Jimmy Carter’s Presidential Directive 59 was supposedly designed to scare the Russians by announcing a new U.S. strategy which contemplates retaliating against some military targets in case of nuclear war. The real purpose, however, was to confuse the voters into believing that the Carter Administration is doing something effective to defund us against the horrendous threat (admitted by Defense Secretary Harold Brown in his recent Naval War College speech) that the Soviets now have thousands of ICBM warheads accurate enough to knock out our minuteman missile force.
Supposedly, this new strategy adopted by the Carter Administration will be better able to cope with a war threat from the Soviet Union because our plans will give priority to attacking Russian military installations rather than their cities and industries. This new strategy supposedly enables us to fight a “limited” nuclear war rather than only a “massive” one, a “prolonged” nuclear war rather than only a “quick” one.
These are all just empty words which have no meaning beyond campaign rhetoric. The Carter Administration has no military capability to carry out such a strategy, and doesn’t have any intention of building the weapons necessary to carry it out.
Attacking military targets requires weapons of greater power and accuracy than weapons to attack cities. The populations of cities have no protection against incoming enemy weapons, and cities and spread out over an area so large that an inaccurate hit will nevertheless kill thousands of people.
Military targets use up far less area and are often camouflaged. Missiles are sunk in hardened silos; submarines can hide in the wide reaches of the ocean.
The United States has many weapons which can kill Russians, but we have almost no weapons which can “kill” Soviet weapons. Indeed, our entire nuclear arsenal has been designed to carry out our 15 year old strategy of targeting only Russian people rather than their weapons.
Thus, when critics of SALT II accurately changed that the Treaty allowed the Soviets to keep 308 “heavy” missiles, but did not allow America to build even one, the Carter Administration replied: But the United States decided years ago not to build heavy missiles and we don’t want to build any now.
The Carter Administration also canceled the B-1 bomber, and has delayed for years the initial operating capability of the MX missile, the Trident submarine, and the cruise missile. The Carter Administration centered its foreign policy on the SALT II Treaty which was based on the doctrine of Massive Mutual Assured Destruction of population, not weapons.
Meanwhile, the U.S.S.R. has always designed its weapons to be powerful enough to destroy U.S. military targets, especially to wipe out our Minuteman missiles in their hardened concrete silos. At a fantastic cost they have now achieved their goal.
Defense Secretary Brown’s announcement last month about this new Soviet capability made front page news, but it was any surprise. The Soviets adopted their strategy more than a decade ago, and ever since have been building the weapons to fit their strategy.
The Carter Administration has seen it coming for four years, and didn’t do anything about it until the Republicans Party Platform, adopted in Detroit in July, endorsed a “clear capability to destroy Soviet military targets,” and also criticized the mutual assured destruction doctrine.

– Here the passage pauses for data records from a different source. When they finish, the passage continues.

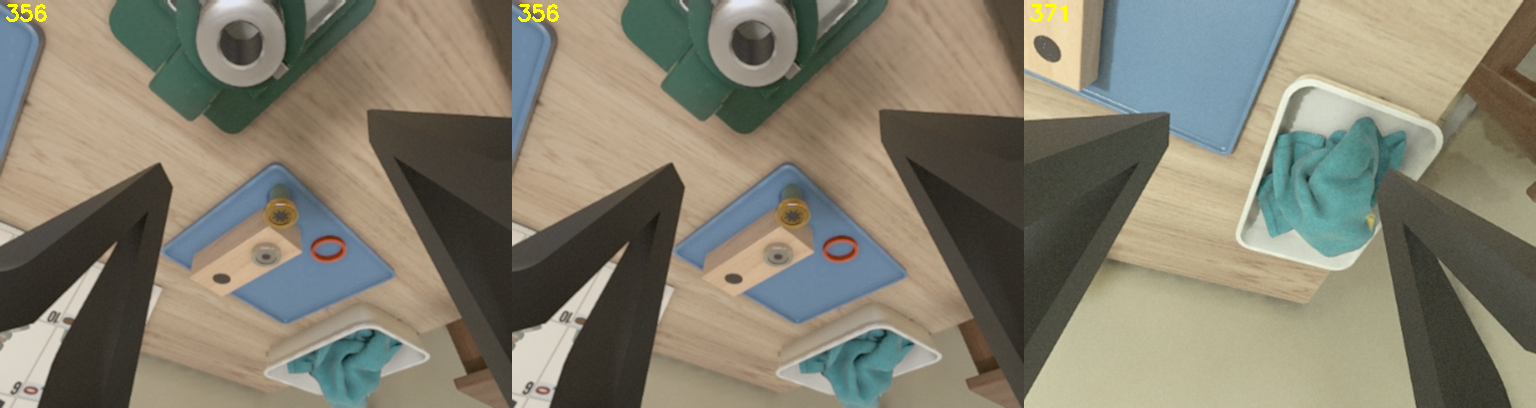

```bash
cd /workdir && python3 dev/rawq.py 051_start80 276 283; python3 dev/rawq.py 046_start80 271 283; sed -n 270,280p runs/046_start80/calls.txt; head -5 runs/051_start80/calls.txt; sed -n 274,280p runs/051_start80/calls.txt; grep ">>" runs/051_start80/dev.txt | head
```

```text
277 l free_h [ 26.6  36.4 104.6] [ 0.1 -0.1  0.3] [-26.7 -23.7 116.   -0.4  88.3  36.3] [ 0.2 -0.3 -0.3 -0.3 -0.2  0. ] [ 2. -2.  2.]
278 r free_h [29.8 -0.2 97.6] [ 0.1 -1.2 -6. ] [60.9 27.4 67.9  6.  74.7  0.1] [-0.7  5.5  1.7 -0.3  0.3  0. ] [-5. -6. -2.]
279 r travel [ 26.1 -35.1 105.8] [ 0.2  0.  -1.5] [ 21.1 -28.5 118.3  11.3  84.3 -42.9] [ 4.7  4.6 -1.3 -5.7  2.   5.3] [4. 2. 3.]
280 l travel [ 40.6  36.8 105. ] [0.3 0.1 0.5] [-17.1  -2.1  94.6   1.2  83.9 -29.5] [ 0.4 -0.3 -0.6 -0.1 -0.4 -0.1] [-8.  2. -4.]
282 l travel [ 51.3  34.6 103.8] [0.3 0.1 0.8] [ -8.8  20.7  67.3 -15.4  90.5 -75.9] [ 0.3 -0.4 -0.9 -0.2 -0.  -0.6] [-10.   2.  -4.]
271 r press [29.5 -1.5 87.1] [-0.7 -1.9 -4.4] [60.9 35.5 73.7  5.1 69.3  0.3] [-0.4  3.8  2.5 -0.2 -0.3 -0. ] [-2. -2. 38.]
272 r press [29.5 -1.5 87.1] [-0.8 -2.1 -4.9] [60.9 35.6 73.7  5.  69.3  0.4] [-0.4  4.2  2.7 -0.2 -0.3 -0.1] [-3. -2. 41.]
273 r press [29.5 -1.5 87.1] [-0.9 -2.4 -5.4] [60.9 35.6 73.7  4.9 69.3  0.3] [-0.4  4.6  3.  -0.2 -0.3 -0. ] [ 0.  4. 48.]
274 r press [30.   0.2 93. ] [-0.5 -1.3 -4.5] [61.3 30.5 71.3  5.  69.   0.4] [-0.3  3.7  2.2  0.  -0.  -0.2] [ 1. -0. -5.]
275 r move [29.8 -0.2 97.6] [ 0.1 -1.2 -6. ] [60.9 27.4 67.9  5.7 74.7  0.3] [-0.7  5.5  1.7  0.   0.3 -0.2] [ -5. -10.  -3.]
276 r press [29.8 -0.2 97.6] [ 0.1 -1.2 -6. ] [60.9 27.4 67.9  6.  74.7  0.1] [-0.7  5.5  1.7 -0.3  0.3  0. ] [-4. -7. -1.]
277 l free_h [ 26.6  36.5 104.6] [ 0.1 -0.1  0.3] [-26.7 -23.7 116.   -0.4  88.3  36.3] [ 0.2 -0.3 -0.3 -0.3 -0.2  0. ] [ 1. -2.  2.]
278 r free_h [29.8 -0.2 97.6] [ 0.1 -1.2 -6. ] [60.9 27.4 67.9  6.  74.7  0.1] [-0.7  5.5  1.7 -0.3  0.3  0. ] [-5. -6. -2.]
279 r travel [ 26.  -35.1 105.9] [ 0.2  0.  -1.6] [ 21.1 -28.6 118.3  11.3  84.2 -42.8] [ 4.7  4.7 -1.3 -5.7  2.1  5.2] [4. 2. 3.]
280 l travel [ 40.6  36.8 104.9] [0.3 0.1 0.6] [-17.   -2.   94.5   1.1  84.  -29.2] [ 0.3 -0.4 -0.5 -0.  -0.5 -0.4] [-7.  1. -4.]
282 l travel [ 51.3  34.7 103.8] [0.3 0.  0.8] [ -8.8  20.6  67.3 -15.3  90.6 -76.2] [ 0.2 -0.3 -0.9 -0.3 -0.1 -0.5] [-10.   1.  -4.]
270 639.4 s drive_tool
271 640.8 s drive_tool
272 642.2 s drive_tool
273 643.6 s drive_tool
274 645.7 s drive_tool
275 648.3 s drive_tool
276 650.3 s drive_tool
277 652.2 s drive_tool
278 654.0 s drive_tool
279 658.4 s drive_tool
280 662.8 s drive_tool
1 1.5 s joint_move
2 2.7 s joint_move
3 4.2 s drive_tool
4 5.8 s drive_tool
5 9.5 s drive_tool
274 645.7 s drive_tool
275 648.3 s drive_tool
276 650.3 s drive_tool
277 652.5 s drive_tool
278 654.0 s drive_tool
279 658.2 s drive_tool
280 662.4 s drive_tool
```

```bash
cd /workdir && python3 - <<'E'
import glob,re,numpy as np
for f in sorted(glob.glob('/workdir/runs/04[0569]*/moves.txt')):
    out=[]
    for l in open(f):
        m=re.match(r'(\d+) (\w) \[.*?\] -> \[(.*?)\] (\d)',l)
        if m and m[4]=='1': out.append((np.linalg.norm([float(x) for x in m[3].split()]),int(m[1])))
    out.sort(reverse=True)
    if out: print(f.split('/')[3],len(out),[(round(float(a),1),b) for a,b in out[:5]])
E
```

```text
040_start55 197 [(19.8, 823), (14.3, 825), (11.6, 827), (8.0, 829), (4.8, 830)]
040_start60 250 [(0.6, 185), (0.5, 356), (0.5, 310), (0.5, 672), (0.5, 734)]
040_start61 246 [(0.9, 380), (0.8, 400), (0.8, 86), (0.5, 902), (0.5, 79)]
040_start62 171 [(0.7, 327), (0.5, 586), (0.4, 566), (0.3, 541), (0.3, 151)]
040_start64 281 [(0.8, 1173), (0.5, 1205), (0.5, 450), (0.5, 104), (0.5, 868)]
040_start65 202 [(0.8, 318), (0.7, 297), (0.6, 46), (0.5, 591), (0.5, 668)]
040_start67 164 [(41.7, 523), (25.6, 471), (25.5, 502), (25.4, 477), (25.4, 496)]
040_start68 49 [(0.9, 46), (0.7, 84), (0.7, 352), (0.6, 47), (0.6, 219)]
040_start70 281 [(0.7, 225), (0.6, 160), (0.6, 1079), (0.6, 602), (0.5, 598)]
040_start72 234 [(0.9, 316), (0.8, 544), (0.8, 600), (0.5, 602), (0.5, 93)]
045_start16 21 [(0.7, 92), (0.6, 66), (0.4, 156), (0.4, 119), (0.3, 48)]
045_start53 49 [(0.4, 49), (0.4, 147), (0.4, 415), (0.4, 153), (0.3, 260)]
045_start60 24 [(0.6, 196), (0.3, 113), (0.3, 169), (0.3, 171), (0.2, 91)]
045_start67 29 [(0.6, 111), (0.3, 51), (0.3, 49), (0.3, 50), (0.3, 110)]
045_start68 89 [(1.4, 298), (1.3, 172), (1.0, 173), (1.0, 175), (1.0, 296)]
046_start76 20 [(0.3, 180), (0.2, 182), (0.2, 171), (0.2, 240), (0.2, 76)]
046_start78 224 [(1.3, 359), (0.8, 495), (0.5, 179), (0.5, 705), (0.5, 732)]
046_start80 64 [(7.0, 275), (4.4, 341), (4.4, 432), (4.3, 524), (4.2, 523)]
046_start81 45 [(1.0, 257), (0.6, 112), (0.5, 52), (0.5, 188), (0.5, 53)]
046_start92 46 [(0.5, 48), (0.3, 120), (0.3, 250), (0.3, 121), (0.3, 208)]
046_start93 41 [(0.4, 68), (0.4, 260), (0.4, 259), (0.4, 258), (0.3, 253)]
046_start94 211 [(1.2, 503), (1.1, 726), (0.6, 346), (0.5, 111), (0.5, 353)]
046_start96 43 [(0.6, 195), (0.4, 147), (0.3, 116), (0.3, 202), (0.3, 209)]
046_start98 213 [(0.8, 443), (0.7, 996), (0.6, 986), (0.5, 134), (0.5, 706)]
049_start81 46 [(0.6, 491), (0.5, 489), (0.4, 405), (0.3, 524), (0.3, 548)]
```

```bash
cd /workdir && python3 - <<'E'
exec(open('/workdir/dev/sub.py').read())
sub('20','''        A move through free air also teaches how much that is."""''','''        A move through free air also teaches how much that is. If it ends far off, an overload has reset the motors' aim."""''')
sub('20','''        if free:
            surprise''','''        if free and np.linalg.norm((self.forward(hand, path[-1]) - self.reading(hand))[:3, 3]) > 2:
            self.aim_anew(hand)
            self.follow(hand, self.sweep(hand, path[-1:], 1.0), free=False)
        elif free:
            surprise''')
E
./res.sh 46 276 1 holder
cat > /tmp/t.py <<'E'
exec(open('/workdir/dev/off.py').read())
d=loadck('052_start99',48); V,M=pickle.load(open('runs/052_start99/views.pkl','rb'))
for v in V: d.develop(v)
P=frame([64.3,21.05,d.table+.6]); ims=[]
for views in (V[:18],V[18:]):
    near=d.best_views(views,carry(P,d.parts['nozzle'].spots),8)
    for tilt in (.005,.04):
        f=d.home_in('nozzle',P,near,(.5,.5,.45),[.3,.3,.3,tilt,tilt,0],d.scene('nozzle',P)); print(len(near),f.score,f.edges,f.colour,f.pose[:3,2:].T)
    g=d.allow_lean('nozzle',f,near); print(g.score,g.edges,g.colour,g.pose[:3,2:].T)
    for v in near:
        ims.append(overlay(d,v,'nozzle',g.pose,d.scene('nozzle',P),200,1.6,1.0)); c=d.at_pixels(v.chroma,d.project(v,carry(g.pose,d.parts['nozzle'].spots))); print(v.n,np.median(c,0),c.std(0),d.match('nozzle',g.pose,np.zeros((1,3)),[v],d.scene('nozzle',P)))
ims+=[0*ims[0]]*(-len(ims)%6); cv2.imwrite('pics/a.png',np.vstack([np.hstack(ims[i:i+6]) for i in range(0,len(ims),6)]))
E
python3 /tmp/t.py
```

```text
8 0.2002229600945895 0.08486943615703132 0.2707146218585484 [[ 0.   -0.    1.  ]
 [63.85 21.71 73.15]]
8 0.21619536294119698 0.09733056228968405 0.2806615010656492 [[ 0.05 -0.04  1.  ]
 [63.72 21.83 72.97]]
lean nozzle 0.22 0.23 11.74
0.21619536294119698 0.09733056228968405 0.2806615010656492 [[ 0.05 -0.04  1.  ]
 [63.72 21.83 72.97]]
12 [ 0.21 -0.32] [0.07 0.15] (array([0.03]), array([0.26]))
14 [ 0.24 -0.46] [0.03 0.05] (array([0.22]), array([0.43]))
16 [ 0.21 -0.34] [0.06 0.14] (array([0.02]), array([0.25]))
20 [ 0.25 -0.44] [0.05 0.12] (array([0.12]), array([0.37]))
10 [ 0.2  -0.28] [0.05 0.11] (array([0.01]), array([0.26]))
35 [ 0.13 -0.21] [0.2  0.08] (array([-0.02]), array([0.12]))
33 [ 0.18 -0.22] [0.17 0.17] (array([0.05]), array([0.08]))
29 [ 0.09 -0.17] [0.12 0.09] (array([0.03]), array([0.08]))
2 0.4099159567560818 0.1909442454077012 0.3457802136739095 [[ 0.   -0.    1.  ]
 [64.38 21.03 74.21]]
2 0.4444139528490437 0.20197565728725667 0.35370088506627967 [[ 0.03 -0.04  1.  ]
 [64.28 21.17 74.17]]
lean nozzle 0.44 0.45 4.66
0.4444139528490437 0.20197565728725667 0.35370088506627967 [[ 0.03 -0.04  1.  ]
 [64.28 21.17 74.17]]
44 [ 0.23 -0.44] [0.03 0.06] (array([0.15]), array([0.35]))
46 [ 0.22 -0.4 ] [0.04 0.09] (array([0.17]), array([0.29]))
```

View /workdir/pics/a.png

Secretary Brown’s announcement about a new U.S. stealth bomber is another transparent campaign ploy. Lt. Gen. Kelly Burke, Air Force research chief, said it is “premature” to say that a stealth bomber can be built even by 1987. Other experts believe it will take eight to ten years to get a stealth bomber in service.
For 20 years the unilateral disarmament clique has been preaching the nonsense that nuclear war is “unthinkable” because it is so horrible and total. The defect in that rationale is that the Russians have been thinking about nuclear war all these years and have both devised a strategy and built the weapons to win a nuclear war.
History does not provide any examples of nations which deterred or avoided or repelled aggression by pretending that war was unthinkable. On the contrary, history provides many lessons of nations which were thinking about war when their victims kept thinking about peace until it was too late.
The only good thing about Presidential Directive 59 is that it may force us to think about the unthinkable in time to elect a new team pledged to build the weapons to go with the strategy. In war as in poker, an empty bluff is a dangerous game.